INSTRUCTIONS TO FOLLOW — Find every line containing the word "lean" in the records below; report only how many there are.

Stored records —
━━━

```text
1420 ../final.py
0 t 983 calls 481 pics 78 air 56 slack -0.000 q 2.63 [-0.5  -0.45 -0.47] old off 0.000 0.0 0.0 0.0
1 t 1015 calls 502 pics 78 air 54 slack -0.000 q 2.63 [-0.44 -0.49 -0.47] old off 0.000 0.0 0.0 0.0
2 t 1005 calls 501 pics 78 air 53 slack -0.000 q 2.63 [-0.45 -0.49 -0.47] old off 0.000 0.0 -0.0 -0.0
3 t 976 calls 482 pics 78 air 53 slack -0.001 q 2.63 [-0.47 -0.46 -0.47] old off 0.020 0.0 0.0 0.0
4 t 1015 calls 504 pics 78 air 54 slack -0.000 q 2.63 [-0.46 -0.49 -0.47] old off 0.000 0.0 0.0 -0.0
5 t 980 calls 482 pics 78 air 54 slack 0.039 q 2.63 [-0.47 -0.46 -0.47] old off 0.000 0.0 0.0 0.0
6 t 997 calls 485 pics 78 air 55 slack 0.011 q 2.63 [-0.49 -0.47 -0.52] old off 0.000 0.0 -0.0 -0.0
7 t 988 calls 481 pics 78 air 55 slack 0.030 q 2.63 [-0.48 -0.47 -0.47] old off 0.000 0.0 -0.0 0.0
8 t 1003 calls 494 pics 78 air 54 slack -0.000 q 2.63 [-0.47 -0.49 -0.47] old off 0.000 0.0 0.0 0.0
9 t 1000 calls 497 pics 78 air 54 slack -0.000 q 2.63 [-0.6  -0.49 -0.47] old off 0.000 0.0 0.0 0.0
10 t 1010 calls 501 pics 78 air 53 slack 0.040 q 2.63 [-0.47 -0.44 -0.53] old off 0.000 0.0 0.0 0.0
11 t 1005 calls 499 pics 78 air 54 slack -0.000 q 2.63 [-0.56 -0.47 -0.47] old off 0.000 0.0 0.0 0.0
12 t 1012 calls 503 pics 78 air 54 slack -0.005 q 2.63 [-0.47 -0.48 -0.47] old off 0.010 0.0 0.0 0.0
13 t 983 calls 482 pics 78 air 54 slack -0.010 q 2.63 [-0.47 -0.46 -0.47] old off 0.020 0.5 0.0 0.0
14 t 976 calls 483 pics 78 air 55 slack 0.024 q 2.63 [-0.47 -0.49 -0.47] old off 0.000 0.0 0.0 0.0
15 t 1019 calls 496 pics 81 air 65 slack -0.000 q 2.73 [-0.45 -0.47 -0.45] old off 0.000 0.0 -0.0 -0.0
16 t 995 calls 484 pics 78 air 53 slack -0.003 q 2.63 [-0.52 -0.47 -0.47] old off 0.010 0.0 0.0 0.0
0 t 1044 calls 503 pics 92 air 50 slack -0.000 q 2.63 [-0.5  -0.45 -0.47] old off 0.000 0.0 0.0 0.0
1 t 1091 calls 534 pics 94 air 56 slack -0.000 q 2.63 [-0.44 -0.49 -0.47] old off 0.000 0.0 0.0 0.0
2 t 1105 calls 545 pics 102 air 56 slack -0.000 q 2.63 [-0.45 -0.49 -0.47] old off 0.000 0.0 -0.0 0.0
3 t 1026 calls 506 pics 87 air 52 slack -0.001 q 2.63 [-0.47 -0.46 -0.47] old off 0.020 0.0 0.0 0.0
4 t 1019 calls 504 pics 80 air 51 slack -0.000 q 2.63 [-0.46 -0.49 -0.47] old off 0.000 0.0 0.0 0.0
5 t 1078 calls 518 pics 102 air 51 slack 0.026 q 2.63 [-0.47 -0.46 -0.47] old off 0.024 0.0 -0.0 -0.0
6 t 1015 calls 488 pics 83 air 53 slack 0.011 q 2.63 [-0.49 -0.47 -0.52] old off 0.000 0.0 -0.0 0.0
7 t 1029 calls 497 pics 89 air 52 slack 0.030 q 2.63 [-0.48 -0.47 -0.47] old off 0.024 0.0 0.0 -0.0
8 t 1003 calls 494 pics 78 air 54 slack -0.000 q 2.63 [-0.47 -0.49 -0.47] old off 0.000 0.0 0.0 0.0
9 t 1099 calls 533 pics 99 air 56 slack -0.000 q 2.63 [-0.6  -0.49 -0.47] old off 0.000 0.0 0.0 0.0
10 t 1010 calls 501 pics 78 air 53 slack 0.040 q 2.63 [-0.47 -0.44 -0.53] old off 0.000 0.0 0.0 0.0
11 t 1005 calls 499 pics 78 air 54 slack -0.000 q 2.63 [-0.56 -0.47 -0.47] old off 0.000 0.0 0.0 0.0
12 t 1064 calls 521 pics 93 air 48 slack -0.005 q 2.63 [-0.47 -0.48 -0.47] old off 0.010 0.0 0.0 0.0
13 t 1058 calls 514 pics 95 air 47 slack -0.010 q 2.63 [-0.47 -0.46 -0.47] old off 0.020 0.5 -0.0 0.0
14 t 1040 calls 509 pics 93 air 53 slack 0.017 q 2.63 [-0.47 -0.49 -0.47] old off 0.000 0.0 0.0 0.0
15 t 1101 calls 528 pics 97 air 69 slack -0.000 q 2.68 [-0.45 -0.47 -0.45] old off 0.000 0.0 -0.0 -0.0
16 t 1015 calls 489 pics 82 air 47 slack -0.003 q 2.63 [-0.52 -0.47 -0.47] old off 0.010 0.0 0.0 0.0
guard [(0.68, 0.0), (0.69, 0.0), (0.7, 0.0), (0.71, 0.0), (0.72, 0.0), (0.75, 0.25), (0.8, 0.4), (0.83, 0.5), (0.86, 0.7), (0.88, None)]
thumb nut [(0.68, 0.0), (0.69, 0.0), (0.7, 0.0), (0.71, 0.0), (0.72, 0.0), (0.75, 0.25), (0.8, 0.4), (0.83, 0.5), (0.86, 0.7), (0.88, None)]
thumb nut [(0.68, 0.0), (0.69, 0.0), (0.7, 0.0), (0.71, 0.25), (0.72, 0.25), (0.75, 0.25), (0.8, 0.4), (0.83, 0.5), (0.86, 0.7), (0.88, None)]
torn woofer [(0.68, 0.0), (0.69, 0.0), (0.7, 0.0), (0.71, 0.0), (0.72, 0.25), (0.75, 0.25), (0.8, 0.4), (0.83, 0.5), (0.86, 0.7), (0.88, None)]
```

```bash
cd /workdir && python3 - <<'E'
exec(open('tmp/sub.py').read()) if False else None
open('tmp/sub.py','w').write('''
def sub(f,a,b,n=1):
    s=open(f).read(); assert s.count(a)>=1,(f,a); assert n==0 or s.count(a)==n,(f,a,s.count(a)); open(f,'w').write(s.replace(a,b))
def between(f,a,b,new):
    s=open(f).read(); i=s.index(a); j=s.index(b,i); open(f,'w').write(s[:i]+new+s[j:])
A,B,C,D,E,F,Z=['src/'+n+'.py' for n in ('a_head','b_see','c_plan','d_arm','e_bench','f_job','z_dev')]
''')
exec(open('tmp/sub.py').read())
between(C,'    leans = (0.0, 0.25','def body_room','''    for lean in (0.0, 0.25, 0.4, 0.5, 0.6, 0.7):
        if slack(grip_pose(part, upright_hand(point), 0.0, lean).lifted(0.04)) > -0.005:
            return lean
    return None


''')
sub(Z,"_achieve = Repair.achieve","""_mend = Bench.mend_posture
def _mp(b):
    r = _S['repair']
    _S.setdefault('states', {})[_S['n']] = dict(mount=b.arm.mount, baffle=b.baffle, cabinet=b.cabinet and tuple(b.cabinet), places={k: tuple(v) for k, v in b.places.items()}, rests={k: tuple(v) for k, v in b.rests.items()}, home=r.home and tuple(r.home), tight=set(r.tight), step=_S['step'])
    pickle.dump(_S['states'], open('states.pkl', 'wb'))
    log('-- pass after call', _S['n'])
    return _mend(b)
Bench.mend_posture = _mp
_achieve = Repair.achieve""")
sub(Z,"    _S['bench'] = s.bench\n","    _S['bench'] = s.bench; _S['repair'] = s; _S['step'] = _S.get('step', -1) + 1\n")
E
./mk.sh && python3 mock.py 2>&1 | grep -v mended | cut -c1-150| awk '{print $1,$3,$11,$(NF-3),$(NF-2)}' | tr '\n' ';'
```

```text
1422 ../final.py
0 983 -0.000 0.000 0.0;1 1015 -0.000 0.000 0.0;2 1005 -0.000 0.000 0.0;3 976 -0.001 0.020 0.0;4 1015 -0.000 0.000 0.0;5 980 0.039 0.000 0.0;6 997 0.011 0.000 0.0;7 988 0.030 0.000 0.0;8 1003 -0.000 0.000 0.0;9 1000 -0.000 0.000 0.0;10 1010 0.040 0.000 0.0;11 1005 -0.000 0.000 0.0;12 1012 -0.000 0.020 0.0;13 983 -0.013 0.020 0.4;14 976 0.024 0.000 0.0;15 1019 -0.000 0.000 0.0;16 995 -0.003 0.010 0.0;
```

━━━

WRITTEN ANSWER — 3